Injured employee invokes personal comfort doctrine

May 29, 2018

Injured employee invokes personal comfort doctrine

Katherine Mandes, who was employed by Liberty Mutual Insurance Company as a nurse case manager, used her paid 15-minute break to take a walk around the building with coworkers. As she returned to the building she tripped and fell on an uneven sidewalk adjacent to the company parking lot and sustained multiple injuries.

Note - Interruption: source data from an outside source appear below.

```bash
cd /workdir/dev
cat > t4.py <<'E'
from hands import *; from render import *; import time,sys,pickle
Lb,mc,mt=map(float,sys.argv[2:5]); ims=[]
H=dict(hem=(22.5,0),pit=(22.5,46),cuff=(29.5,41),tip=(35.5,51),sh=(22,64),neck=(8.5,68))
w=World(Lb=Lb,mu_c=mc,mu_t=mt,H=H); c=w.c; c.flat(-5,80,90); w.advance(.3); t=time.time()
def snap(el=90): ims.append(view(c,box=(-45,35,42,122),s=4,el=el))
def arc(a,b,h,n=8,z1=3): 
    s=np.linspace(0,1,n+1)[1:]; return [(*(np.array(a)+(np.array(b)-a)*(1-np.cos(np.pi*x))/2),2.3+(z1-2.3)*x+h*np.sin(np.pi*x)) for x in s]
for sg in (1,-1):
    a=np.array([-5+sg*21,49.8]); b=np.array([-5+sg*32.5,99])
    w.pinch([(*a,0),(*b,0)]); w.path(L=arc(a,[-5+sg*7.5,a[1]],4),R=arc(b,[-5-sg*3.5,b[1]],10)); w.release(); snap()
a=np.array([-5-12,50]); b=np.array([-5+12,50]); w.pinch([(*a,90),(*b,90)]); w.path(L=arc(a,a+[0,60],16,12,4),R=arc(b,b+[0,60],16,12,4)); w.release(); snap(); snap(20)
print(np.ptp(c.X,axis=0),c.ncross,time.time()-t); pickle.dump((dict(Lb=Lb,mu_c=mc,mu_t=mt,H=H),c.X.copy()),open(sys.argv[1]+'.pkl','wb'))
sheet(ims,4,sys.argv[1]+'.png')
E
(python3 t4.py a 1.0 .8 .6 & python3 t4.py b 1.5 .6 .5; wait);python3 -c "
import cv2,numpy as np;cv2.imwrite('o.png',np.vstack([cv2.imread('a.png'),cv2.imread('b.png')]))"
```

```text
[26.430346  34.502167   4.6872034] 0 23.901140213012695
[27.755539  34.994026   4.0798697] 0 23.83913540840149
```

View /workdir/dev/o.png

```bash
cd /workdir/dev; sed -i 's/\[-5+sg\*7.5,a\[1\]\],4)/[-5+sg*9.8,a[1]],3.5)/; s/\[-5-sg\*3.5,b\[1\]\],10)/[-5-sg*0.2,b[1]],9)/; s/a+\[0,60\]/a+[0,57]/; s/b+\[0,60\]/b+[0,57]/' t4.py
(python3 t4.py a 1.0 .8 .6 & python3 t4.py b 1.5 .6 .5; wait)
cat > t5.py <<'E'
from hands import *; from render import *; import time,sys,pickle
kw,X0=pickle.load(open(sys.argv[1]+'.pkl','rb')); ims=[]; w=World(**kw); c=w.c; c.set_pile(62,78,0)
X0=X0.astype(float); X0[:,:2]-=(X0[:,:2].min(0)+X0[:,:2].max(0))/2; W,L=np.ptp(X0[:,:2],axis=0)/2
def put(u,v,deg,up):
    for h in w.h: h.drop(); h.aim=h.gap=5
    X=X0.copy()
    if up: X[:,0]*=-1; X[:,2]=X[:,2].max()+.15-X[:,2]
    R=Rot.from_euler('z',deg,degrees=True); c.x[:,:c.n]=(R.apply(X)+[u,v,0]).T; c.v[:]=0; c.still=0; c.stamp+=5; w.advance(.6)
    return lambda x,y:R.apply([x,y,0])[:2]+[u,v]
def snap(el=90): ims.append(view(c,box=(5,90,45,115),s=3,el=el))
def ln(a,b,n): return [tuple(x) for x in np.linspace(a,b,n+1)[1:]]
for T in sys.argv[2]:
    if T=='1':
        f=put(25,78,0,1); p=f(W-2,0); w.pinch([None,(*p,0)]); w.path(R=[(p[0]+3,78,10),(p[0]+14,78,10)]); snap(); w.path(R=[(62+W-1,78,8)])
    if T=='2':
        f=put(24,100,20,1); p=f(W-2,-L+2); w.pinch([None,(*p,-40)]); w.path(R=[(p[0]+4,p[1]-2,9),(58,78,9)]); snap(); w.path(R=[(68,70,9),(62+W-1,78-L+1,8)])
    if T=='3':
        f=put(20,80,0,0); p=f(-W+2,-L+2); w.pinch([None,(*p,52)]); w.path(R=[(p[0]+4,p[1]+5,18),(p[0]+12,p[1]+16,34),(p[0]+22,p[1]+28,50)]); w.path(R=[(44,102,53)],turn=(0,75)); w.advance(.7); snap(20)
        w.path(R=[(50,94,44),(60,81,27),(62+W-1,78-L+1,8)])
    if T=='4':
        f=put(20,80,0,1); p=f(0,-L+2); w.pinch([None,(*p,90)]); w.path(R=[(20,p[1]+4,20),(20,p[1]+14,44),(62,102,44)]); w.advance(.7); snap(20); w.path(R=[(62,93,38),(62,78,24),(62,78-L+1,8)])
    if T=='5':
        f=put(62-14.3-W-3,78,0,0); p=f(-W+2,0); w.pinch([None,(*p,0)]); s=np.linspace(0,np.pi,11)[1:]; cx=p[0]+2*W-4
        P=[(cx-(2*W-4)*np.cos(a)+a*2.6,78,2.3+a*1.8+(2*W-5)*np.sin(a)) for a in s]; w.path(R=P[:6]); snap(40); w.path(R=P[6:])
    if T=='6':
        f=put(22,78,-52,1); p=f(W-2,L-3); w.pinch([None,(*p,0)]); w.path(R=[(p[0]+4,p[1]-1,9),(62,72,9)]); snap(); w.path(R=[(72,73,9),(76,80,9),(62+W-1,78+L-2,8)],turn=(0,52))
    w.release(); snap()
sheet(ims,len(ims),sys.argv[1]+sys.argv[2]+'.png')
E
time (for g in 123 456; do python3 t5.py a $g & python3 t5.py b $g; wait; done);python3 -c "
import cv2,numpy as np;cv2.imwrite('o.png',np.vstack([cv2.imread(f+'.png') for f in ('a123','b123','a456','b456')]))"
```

Mandes filed a claim for workers compensation benefits, and her employer denied the claim. The Oregon Workers’ Compensation Board upheld the denial, reasoning that the injuries did not occur in the course and scope of her employment. The board applied the “going and coming” rule, which generally provides that injuries sustained while an employee is traveling to or from work do not occur in the course of employment and are not compensable. Exceptions to the rule include injuries that occur in an employer-controlled parking lot. The board concluded that this exception did not apply because the employer did not have control of the premises where Mandes fell, so her injuries did not occur in the course of her employment. Mandes appealed.

Two dissenting board members had agreed with Mandes’ argument that her injuries arose out of and in the context of employment under the “personal comfort” doctrine. Under this doctrine a worker remains in the course and scope of employment during personal comfort activities that are sanctioned by the employer and are incidental to but not directly involved in the performance of the appointed task.

On appeal, the court noted that off-premises activities that have been found to be within the course of scope of employment under the personal comfort doctrine have included coffee, lunch, and restroom breaks. The court cited a source that said: “The compensability of on-premises injuries sustained while engaged in activities for the personal comfort of employment can best be determined by a test which asks: ‘Was the conduct expressly or impliedly allowed by the employer?’”

The court held that because the personal comfort doctrine is part of the “course and scope” inquiry, it precedes any discussion of the coming and going rule, which applies when the worker has left the course and scope of employment. The court reversed and remanded the board’s order for reconsideration.

Mandes vs. Liberty Mutual Holdings-Liberty Mutual Insurance Company-October 20, 2016-2016 WL 10649256.